Etichettare come mafioso il ceto medio italiano significa mistificare consapevolmente la realtà solo a fini propagandistici. E sconcerta il fatto che il PD non sia neppure in condizione di chiedere il rispetto della Costituzione e dei principi di tutela  dei diritti dei cittadini sottoposti a indagine e colpiti da misure cautelari che la legge limita alla presenza di precisi requisititi di pericolo, come  evitare la fuga, l’inquinamento delle prove o la reiterazione del reato; insomma, provvedimenti straordinari, emessi in presenza di specifici requisiti, strumentalmente finalizzati a evitarli e comunque temporalmente limitati, e non come forma di espiazione anticipata della pena o strumento per ottenere confessioni o chiamate di correo. Con la libertà personale, la dignità e la serenità delle famiglie nessuno può speculare. Esse sono talmente importanti da meritare la massima attenzione e un altissimo rispetto.
La norma approvata dal Parlamento si muove in questa direzione. I media potranno continuare a fare tutte le inchieste che vorranno, evitando tuttavia di pubblicare atti che sono coperti dal segreto istruttorio fino all’udienza preliminare quando diventeranno pubblici e pubblicabili con le garanzie che la legge riconosce all’indagato. Bavaglio? No, rispetto del cittadino indagato e non colpevole fino alla sentenza definitiva.

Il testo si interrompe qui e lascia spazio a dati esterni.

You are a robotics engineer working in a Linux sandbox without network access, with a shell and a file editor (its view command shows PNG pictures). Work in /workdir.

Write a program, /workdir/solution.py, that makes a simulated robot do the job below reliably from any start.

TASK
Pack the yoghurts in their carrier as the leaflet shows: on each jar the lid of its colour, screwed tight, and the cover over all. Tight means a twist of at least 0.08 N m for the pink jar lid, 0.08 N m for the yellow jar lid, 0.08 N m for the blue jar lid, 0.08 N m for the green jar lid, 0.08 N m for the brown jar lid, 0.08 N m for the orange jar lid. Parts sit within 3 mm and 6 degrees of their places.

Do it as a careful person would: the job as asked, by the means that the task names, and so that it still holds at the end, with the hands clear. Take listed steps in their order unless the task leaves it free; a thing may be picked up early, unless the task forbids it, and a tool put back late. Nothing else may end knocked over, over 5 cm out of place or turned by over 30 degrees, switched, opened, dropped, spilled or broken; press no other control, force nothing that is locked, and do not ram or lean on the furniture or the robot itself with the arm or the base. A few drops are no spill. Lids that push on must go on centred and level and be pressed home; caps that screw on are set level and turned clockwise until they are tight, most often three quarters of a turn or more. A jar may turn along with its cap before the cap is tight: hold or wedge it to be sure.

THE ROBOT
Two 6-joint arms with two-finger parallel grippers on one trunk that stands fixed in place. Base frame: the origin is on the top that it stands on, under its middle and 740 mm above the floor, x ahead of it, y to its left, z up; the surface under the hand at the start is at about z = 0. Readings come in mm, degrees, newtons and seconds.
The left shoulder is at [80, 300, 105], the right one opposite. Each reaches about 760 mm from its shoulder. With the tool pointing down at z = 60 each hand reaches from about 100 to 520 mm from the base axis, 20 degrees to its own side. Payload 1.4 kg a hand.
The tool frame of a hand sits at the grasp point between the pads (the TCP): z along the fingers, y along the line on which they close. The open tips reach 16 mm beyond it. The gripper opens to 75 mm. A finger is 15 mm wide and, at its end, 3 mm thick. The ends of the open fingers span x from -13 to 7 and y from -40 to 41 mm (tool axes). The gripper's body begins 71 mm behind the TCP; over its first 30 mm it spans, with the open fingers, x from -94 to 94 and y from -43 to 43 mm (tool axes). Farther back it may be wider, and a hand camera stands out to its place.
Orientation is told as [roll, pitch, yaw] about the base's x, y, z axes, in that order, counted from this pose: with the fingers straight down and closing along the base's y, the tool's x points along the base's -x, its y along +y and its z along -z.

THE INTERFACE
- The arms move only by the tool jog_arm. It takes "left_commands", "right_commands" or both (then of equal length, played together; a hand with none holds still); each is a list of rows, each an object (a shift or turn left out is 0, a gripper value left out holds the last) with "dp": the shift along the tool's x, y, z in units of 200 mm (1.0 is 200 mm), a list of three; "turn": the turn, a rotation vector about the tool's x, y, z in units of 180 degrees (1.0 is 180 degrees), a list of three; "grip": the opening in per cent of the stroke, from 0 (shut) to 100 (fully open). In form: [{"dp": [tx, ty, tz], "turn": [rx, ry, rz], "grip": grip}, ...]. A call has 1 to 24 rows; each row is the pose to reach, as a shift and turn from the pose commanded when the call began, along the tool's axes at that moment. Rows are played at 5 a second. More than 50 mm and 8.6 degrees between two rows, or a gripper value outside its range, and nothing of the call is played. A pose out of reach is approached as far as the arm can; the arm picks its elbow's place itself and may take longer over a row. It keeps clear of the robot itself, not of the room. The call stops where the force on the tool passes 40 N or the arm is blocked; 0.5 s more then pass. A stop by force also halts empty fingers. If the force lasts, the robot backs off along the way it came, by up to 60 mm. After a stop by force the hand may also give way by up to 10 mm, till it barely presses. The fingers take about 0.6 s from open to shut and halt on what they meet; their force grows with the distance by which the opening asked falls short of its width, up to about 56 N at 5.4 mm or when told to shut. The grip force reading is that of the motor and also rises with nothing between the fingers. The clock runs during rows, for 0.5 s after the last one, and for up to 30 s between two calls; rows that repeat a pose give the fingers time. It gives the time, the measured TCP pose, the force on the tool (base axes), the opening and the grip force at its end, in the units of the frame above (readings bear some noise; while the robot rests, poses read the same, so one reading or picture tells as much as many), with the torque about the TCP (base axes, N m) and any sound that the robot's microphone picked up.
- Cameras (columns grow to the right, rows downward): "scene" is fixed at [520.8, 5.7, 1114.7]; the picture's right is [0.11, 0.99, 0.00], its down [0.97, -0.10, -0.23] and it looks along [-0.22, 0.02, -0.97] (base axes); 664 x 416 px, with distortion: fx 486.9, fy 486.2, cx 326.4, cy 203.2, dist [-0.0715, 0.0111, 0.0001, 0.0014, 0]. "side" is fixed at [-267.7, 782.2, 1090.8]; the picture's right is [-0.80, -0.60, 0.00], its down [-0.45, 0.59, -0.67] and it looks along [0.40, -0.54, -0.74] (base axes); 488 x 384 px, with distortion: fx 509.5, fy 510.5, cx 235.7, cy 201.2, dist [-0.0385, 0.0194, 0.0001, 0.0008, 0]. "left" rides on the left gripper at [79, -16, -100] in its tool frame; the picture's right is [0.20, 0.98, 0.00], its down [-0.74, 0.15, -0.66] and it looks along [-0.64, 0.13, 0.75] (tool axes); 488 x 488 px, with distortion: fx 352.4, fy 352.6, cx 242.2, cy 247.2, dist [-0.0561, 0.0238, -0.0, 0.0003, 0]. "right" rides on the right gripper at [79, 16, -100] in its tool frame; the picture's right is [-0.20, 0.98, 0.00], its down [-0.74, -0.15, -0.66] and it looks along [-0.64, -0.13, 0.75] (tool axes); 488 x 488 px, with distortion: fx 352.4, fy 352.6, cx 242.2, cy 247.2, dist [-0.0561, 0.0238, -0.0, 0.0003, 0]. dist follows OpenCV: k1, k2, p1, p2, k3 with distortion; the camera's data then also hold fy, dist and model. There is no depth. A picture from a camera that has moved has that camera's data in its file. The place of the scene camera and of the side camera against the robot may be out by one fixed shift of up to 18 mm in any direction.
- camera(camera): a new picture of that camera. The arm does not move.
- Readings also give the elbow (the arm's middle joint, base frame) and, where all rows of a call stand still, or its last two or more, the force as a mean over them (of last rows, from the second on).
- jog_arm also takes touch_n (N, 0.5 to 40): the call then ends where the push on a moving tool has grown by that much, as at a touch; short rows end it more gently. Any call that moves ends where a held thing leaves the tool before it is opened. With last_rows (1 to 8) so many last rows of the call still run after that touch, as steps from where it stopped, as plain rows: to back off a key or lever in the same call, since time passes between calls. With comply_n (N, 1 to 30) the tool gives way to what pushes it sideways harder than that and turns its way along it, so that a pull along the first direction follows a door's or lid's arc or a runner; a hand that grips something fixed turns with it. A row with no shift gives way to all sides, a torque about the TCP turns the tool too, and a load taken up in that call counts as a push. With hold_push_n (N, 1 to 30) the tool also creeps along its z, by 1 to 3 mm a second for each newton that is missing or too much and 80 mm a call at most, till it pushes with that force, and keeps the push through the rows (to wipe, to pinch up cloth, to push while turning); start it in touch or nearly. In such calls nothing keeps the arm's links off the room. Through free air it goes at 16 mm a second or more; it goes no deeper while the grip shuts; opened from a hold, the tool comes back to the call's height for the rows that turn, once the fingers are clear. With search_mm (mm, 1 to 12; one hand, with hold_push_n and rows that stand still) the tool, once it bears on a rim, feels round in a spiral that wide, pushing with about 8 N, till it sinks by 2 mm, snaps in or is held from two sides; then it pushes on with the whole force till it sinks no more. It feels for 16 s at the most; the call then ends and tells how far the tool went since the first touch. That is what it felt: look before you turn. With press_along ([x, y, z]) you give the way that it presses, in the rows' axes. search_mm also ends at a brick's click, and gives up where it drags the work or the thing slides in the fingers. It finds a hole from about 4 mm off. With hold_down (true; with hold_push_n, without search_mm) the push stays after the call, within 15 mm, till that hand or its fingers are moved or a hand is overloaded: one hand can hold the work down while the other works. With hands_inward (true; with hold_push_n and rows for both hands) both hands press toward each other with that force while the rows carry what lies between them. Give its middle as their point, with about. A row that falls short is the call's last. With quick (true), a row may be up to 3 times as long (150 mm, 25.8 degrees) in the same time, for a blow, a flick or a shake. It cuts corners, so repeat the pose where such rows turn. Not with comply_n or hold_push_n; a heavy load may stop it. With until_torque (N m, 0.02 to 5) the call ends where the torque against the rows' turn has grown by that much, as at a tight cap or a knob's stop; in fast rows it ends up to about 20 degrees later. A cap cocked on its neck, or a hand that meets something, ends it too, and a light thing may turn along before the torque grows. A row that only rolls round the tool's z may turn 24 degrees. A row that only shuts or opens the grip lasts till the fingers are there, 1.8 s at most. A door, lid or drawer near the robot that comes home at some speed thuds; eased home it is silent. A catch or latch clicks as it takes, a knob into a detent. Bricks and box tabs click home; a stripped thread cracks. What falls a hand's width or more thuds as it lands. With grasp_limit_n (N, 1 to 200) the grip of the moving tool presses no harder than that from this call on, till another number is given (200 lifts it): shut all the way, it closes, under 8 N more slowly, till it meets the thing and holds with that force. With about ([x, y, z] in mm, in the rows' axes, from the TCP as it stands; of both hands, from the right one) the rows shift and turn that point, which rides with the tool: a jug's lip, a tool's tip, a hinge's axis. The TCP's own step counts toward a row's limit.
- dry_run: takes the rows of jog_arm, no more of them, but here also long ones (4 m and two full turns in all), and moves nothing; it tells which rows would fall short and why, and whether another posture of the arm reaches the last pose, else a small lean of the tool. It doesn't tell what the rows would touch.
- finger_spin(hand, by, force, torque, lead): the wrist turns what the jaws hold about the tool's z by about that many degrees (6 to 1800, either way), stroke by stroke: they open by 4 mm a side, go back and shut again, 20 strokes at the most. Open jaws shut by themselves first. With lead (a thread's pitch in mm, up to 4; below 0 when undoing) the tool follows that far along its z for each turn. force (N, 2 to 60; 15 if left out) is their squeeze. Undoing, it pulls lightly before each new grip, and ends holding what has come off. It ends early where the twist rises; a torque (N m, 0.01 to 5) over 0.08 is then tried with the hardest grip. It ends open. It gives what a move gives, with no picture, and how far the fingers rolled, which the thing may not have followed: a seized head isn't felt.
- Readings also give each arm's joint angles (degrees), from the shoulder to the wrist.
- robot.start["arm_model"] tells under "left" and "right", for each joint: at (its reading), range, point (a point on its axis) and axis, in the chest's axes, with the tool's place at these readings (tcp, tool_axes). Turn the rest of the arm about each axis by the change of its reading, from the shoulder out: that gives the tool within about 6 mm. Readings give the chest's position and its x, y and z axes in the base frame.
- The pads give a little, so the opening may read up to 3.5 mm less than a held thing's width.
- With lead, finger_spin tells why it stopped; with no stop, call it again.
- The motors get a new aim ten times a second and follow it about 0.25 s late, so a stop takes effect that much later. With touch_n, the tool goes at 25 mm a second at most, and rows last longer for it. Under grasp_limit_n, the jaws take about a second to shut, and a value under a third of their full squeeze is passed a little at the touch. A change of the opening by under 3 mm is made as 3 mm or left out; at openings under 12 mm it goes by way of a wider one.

L’ANM ha subito protestato violentemente e alcuni magistrati hanno dichiarato che avrebbero continuato a dare ai media il testo delle ordinanze cautelari in aperta violazione della norma che lo vieta. Nessuno, invece, ha commentato il fatto che la previsione di abbattere l’arretrato dei processi civili nei Tribunali e nelle Corti d’Appello è fallita miseramente. l‘obiettivo di ridurre entro il 2023 l’arretrato nei Tribunali nella misura del 28% si è realizzato solo per il 9%, mentre nelle Corti d’Appello è stato del 28% invece che del 39. Il Governo è dovuto correre a Bruxelles con il cappello in mano per chiedere una modifica dell’impegno che prevedeva una riduzione del 90% entro il 2026 nei Tribunali e del 95% in Appello. Ha ottenuto una diversificazione nel senso di prendere in considerazione le cause pendenti ante 2019 separatamente dalle successive. Solo per quest’ultime resta fermo l’impegno di ridurle nella misura originariamente prevista per il tutto. Nonostante questa mano d’aiuto della Commissione, tranne miracoli possibili ma improbabili, sarà quasi impossibile raggiungere i risultati promessi.
E tutto questo nonostante l’eccezionale sforzo di assunzioni che ha visto arruolare quasi 13.000 unità di personale come coadiutori di Giudici e Cancellieri. Il Belpaese ha il più alto numero di magistrati d’Europa, organici dilatati tra addetti al processo e personale di cancelleria, e, nonostante ciò, un arretrato mostruoso che non riesce a far diminuire. C’è qualcosa che non quadra, secondo buon senso.